В 1919 году, когда интервенты насели на молодую Советскую Латвию, замнаркома Клусайс отступает из Риги с винтовкой в руках. Кончается война. Все его соратники одеты в новые френчи и шинели. А с Клусайсом беда: зачем ему новая шинель? Он знай себе чинит да чинит старую, солдатскую шине лишку... и гордится ею. Как-то раз портной с руганью отшвырнул его шинель. Клусайс спокойно поднял ее и сказал, что ему самому известно, как в иглу вдевается нитка. Так и ходил в своей шинелишке, пока парторганизация не сказала веское слово... И Клусайс наконец-таки облачился в новую.
В Москве Клусайс работал лектором в Комуниверситете народов Запада. Живет в общежитии, в комнате рядом со студентами. Электричества нет, пользуются керосиновыми лампами. Как-то Клусайс заметил, что у него восьмилинейная, а у студентов поменьше —- пятилинейная лампа. Уловил момент, когда вблизи никого не было, и поменял.
Много необычного мне о нем приходилось слышать, а я в ответ только бормотал: «А правильно ли он поступает?»
И мне всегда в один голос отвечали: «Клусайс есть Клусайс.
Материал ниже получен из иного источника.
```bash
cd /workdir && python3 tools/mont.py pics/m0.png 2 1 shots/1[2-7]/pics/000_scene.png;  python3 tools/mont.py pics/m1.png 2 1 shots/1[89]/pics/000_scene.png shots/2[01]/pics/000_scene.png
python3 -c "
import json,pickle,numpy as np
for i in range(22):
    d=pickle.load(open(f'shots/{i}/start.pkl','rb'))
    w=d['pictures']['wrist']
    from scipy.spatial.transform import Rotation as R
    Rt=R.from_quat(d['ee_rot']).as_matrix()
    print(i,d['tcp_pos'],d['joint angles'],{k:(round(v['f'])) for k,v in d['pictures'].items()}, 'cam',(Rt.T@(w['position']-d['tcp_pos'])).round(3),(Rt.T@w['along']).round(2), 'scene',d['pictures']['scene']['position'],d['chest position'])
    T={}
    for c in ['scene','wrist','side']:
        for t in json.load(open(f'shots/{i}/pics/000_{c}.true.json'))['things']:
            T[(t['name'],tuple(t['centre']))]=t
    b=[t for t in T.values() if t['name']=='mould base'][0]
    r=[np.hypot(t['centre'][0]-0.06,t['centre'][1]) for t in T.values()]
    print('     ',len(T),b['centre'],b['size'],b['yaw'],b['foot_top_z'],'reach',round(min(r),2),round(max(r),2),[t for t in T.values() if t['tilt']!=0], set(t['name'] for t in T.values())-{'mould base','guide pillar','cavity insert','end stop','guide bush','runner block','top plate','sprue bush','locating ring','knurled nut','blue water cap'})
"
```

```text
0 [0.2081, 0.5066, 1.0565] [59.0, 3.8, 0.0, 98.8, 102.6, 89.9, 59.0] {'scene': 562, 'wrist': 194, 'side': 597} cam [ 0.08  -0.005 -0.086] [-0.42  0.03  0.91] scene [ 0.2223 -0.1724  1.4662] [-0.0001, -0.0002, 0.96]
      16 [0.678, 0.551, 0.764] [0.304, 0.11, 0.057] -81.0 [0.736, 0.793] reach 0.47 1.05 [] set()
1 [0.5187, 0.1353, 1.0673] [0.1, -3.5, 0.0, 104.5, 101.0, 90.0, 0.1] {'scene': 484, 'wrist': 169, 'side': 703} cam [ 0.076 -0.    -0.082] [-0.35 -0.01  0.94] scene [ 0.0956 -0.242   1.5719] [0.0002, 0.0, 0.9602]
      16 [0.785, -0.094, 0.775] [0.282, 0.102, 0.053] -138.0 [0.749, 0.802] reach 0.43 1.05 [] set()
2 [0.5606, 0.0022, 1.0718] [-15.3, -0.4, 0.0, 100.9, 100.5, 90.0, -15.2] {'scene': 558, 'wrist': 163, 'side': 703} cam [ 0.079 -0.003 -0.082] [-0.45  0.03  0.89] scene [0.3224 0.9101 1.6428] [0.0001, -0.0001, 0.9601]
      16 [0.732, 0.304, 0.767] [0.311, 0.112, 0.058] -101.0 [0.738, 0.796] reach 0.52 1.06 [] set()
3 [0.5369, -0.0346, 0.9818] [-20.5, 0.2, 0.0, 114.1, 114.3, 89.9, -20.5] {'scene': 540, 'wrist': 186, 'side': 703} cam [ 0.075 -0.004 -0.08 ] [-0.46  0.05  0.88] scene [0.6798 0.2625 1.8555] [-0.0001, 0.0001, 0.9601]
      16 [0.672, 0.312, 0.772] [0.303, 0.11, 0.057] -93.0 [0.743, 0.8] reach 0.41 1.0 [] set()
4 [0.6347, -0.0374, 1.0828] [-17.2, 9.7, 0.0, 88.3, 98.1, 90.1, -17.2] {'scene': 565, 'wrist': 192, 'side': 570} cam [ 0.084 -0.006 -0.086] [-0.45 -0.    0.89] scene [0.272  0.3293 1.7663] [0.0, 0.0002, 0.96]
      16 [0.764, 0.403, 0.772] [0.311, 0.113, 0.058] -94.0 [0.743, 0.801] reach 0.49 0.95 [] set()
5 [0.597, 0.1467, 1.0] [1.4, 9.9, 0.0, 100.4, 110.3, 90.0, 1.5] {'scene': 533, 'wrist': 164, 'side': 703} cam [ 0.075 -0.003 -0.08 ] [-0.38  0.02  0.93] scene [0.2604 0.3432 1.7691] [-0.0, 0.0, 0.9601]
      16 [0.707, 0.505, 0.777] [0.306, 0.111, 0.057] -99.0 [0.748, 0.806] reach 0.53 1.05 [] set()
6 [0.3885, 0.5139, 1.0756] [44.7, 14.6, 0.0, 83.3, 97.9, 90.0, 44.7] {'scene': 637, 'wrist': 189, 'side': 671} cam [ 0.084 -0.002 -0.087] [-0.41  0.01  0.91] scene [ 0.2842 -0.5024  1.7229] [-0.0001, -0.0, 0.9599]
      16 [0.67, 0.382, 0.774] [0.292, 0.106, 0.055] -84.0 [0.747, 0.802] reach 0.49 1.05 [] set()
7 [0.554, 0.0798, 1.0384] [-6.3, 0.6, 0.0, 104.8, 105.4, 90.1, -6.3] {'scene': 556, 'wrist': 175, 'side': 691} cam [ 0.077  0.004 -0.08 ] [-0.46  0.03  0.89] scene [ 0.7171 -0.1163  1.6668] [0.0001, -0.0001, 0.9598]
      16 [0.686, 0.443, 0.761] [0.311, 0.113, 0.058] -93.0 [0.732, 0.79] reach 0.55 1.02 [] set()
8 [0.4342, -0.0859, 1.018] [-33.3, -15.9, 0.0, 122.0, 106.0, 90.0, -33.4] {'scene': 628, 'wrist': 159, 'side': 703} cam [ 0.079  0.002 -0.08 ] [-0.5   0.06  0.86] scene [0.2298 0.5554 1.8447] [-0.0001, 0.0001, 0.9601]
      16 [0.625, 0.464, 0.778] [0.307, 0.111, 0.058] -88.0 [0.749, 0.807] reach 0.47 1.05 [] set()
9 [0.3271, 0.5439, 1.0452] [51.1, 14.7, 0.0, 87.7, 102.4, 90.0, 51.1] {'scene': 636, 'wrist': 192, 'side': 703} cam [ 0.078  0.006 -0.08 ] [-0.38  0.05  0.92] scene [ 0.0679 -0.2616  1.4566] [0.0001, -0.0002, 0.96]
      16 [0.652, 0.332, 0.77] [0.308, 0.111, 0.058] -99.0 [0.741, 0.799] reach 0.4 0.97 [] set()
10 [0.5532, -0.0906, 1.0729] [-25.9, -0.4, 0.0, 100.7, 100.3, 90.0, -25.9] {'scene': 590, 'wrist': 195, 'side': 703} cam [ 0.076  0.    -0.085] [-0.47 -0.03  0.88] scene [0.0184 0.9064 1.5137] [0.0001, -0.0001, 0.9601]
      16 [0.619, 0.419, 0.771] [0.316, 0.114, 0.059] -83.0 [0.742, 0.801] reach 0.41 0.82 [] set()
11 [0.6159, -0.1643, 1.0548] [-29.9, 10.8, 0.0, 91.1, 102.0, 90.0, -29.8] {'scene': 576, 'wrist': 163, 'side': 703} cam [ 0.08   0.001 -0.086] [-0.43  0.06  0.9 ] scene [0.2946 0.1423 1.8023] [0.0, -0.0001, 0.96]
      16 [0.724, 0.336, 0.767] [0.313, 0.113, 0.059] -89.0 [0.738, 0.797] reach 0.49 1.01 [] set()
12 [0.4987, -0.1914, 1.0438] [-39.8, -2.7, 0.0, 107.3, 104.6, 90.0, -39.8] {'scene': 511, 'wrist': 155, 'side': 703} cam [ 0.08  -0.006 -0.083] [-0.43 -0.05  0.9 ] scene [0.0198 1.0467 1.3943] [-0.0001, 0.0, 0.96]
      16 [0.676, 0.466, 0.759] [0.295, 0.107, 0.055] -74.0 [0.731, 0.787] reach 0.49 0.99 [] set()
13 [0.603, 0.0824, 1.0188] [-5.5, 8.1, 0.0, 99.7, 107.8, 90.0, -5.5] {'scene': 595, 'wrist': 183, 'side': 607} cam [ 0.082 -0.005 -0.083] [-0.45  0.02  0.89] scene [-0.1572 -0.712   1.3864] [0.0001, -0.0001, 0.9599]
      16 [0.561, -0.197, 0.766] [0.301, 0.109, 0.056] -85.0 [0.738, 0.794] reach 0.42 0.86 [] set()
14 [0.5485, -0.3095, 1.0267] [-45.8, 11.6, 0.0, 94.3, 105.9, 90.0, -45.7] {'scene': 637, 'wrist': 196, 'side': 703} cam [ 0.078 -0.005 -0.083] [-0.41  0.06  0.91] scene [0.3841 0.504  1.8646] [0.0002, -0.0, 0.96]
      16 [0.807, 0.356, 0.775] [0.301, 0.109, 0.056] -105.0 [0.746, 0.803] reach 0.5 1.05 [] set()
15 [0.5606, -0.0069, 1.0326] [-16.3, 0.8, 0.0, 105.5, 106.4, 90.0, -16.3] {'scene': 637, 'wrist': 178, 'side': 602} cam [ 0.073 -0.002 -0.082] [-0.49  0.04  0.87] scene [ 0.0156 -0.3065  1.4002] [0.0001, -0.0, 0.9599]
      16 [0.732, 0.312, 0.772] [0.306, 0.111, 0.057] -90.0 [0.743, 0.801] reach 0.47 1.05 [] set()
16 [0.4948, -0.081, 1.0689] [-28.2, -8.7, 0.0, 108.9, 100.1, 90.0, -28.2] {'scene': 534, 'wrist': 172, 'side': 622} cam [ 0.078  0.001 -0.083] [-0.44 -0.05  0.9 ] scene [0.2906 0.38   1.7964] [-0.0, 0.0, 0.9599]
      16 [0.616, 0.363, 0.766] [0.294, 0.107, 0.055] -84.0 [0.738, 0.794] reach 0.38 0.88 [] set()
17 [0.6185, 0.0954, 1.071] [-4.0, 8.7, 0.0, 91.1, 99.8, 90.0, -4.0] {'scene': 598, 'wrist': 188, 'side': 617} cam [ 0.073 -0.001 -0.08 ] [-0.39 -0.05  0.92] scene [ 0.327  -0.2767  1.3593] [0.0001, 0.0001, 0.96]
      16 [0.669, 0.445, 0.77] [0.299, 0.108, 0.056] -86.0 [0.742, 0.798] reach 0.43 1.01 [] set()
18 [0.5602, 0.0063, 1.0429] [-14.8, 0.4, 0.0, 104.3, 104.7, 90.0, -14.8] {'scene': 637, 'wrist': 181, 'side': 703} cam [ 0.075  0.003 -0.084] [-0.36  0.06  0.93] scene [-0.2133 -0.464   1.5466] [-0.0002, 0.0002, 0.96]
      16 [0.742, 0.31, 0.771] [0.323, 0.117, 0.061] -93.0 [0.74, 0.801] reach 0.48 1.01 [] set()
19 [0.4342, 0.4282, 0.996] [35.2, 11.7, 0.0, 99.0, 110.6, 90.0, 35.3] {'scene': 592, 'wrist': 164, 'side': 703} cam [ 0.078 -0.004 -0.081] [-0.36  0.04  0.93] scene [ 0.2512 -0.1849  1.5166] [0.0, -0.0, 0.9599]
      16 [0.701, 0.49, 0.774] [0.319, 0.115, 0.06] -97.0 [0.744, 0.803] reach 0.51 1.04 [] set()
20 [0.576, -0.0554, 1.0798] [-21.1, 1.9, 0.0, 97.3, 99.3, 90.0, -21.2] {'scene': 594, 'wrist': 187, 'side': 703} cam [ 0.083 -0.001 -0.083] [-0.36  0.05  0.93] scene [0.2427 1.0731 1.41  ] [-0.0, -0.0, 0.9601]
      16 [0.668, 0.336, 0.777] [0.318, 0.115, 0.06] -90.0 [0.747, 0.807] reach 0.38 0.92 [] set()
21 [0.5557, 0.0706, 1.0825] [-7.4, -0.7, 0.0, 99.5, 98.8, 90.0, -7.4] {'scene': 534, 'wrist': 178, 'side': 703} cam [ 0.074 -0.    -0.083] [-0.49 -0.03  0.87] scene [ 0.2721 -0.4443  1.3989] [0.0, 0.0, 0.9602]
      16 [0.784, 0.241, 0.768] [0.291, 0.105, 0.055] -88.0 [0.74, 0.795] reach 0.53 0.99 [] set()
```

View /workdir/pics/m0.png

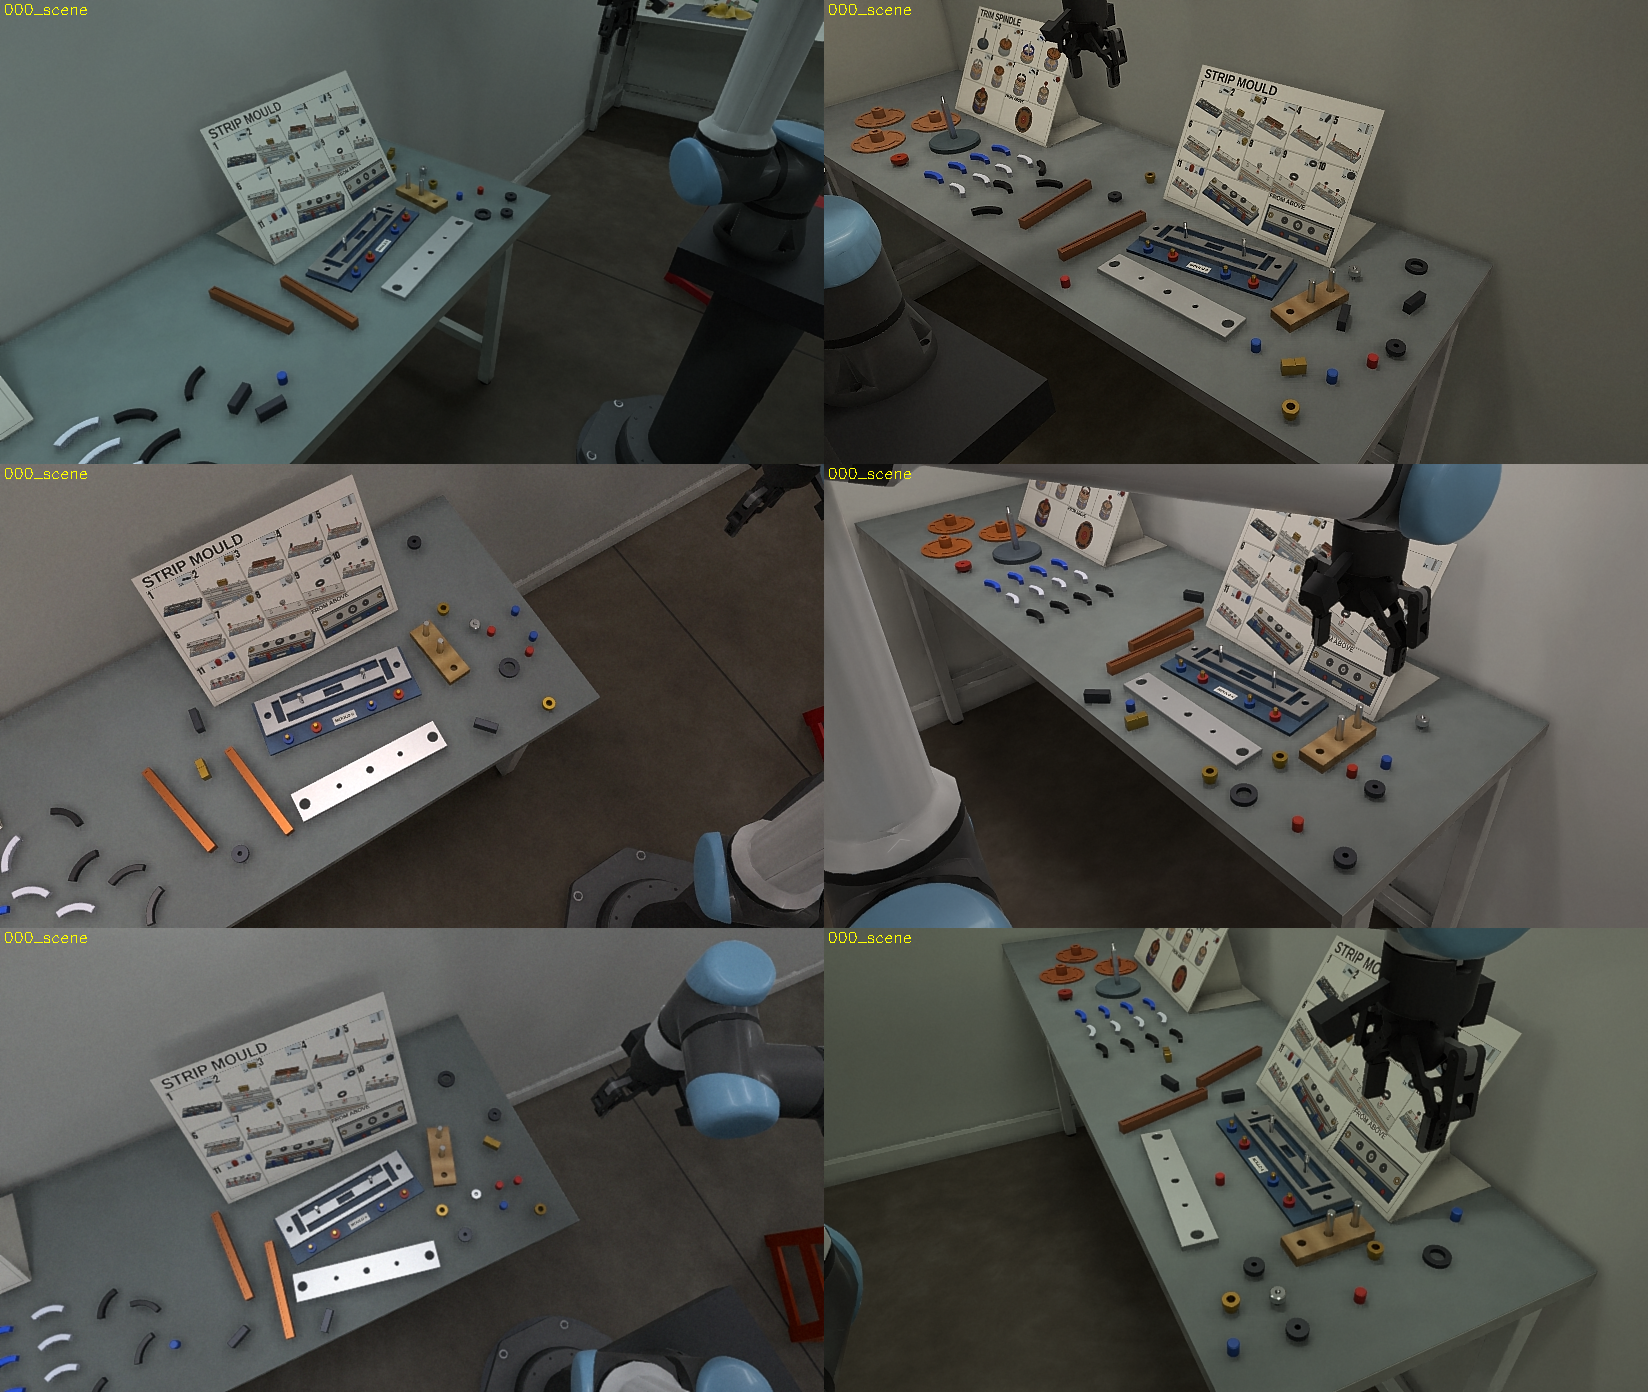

Монолитного литья человек. Поступать иначе он не может». В связи с его смертью выдающийся деятель Коммунистической партии Латвии П. Стучка писал: «Ушел от нас редкий человек. Неутомимый научный деятель и практический работник; одновременно ученый, писатель и поэт, кристально чистый, партийный товарищ, сверхчеловечно самоотверженный и бескорыстный как человек» *.
...Встретились в саду, как уговорились. Был уверен, что увижу человека с лицом, как у фанатиков средневековья... Но ничего подобного... Правда, лицо худощавое, однако светилось оно спокойным добродушием. А подстриженная черная бородка и жидковатые усы, как мне показалось, придавали ему выражение сердечности. Глаза на редкость лучистые, ясные, но мне рассказывали, что иногда они могли засверкать ослепительными молниями.
Наша беседа врезалась в память на годы. Была она вроде беседы о жизни видавшего виды дядюшки с наивным племянником. Одно лишь плохо — больно коротка. Клусайс неожиданно для меня посмотрел на часы и сказал виновато:
— Меня ждут... уж извините... до свиданья!
Иокум явно неудовлетворен. Теребя входной билет, он ворчит:
— Вот-вот, у нас всегда не хватает времени на дружбу с цветами и солнцем...
Клусайс смеется:
— Может, потому, что мы, еще в детстве, когда были свинопасами, слишком много с ними дружили.
Тут его начинает трясти мучительный кашель. После приступа он торопливо пожимает нам руки и скрывается. Уходит и Конрад Иокум — в редакции работы по горло.
В саду оркестр играет вальс Штрауса. Любитель серьезной музыки, возможно, усмехнется: ну и вкус... Но я не избалован, не пришлось... Вальс Штрауса уносит меня в сказочную страну за тридевять земель.
Оркестр все играет... Неожиданно вздрагиваю: все работают, а ты... не музыку ведь слушать приехал в Москву? Ты только что сидел рядом с таким тружеником, как Клусайс, но это нисколько не подействовало на тебя. Постыдись!
Тотчас вскакиваю. Да, жизнь требует к себе уважения. Бог с ней, с музыкой. 2
У выхода останавливаюсь чуть ли не со слезами на глаза*. Как играют... ну, право, волшебники! Может, вернуться?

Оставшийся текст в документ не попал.